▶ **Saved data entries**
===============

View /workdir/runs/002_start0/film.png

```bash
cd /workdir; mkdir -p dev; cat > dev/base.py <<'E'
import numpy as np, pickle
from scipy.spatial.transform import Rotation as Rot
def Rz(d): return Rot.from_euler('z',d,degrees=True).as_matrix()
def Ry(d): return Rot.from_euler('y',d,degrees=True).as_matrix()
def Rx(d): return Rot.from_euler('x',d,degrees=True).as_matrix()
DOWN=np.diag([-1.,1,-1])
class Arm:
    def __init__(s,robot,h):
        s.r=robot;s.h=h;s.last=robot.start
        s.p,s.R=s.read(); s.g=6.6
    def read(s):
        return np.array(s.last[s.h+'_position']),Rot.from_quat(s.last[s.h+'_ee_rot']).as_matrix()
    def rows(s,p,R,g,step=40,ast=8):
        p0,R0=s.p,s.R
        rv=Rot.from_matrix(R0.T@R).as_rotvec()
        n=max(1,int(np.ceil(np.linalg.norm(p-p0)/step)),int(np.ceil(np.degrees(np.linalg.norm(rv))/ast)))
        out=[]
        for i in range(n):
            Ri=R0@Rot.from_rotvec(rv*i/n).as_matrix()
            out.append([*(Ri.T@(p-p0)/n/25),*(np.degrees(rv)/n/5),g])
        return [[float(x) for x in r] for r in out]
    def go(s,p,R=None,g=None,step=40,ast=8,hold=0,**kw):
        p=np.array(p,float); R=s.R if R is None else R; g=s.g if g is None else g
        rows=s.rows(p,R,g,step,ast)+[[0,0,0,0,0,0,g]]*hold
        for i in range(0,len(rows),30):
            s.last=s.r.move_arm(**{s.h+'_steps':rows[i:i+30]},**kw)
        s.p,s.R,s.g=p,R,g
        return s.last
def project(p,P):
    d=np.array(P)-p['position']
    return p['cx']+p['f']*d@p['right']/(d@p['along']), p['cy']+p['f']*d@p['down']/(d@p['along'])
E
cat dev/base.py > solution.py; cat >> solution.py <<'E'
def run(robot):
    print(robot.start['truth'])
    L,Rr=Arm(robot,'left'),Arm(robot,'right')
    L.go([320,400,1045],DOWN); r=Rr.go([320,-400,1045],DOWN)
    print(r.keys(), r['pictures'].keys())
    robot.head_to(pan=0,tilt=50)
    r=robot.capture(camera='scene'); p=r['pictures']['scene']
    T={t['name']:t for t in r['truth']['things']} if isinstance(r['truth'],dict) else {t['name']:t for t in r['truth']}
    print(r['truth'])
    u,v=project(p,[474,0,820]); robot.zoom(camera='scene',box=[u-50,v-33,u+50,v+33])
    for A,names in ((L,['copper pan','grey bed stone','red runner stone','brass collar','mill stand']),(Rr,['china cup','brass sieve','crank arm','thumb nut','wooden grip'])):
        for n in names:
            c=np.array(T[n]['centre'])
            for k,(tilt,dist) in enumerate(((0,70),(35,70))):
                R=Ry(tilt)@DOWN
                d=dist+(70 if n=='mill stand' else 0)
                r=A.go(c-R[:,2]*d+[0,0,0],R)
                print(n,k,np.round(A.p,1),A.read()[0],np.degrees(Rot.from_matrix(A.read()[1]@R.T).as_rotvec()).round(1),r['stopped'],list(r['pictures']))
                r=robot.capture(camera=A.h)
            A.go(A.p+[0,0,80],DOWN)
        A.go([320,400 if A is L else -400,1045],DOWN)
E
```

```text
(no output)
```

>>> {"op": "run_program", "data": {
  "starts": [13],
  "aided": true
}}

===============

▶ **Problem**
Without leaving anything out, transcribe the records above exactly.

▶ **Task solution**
View /workdir/runs/002_start0/film.png

```bash
cd /workdir; mkdir -p dev; cat > dev/base.py <<'E'
import numpy as np, pickle
from scipy.spatial.transform import Rotation as Rot
def Rz(d): return Rot.from_euler('z',d,degrees=True).as_matrix()
def Ry(d): return Rot.from_euler('y',d,degrees=True).as_matrix()
def Rx(d): return Rot.from_euler('x',d,degrees=True).as_matrix()
DOWN=np.diag([-1.,1,-1])
class Arm:
    def __init__(s,robot,h):
        s.r=robot;s.h=h;s.last=robot.start
        s.p,s.R=s.read(); s.g=6.6
    def read(s):
        return np.array(s.last[s.h+'_position']),Rot.from_quat(s.last[s.h+'_ee_rot']).as_matrix()
    def rows(s,p,R,g,step=40,ast=8):
        p0,R0=s.p,s.R
        rv=Rot.from_matrix(R0.T@R).as_rotvec()
        n=max(1,int(np.ceil(np.linalg.norm(p-p0)/step)),int(np.ceil(np.degrees(np.linalg.norm(rv))/ast)))
        out=[]
        for i in range(n):
            Ri=R0@Rot.from_rotvec(rv*i/n).as_matrix()
            out.append([*(Ri.T@(p-p0)/n/25),*(np.degrees(rv)/n/5),g])
        return [[float(x) for x in r] for r in out]
    def go(s,p,R=None,g=None,step=40,ast=8,hold=0,**kw):
        p=np.array(p,float); R=s.R if R is None else R; g=s.g if g is None else g
        rows=s.rows(p,R,g,step,ast)+[[0,0,0,0,0,0,g]]*hold
        for i in range(0,len(rows),30):
            s.last=s.r.move_arm(**{s.h+'_steps':rows[i:i+30]},**kw)
        s.p,s.R,s.g=p,R,g
        return s.last
def project(p,P):
    d=np.array(P)-p['position']
    return p['cx']+p['f']*d@p['right']/(d@p['along']), p['cy']+p['f']*d@p['down']/(d@p['along'])
E
cat dev/base.py > solution.py; cat >> solution.py <<'E'
def run(robot):
    print(robot.start['truth'])
    L,Rr=Arm(robot,'left'),Arm(robot,'right')
    L.go([320,400,1045],DOWN); r=Rr.go([320,-400,1045],DOWN)
    print(r.keys(), r['pictures'].keys())
    robot.head_to(pan=0,tilt=50)
    r=robot.capture(camera='scene'); p=r['pictures']['scene']
    T={t['name']:t for t in r['truth']['things']} if isinstance(r['truth'],dict) else {t['name']:t for t in r['truth']}
    print(r['truth'])
    u,v=project(p,[474,0,820]); robot.zoom(camera='scene',box=[u-50,v-33,u+50,v+33])
    for A,names in ((L,['copper pan','grey bed stone','red runner stone','brass collar','mill stand']),(Rr,['china cup','brass sieve','crank arm','thumb nut','wooden grip'])):
        for n in names:
            c=np.array(T[n]['centre'])
            for k,(tilt,dist) in enumerate(((0,70),(35,70))):
                R=Ry(tilt)@DOWN
                d=dist+(70 if n=='mill stand' else 0)
                r=A.go(c-R[:,2]*d+[0,0,0],R)
                print(n,k,np.round(A.p,1),A.read()[0],np.degrees(Rot.from_matrix(A.read()[1]@R.T).as_rotvec()).round(1),r['stopped'],list(r['pictures']))
                r=robot.capture(camera=A.h)
            A.go(A.p+[0,0,80],DOWN)
        A.go([320,400 if A is L else -400,1045],DOWN)
E
```

```text
(no output)
```

>>> {"op": "run_program", "data": {
  "starts": [13],
  "aided": true
}}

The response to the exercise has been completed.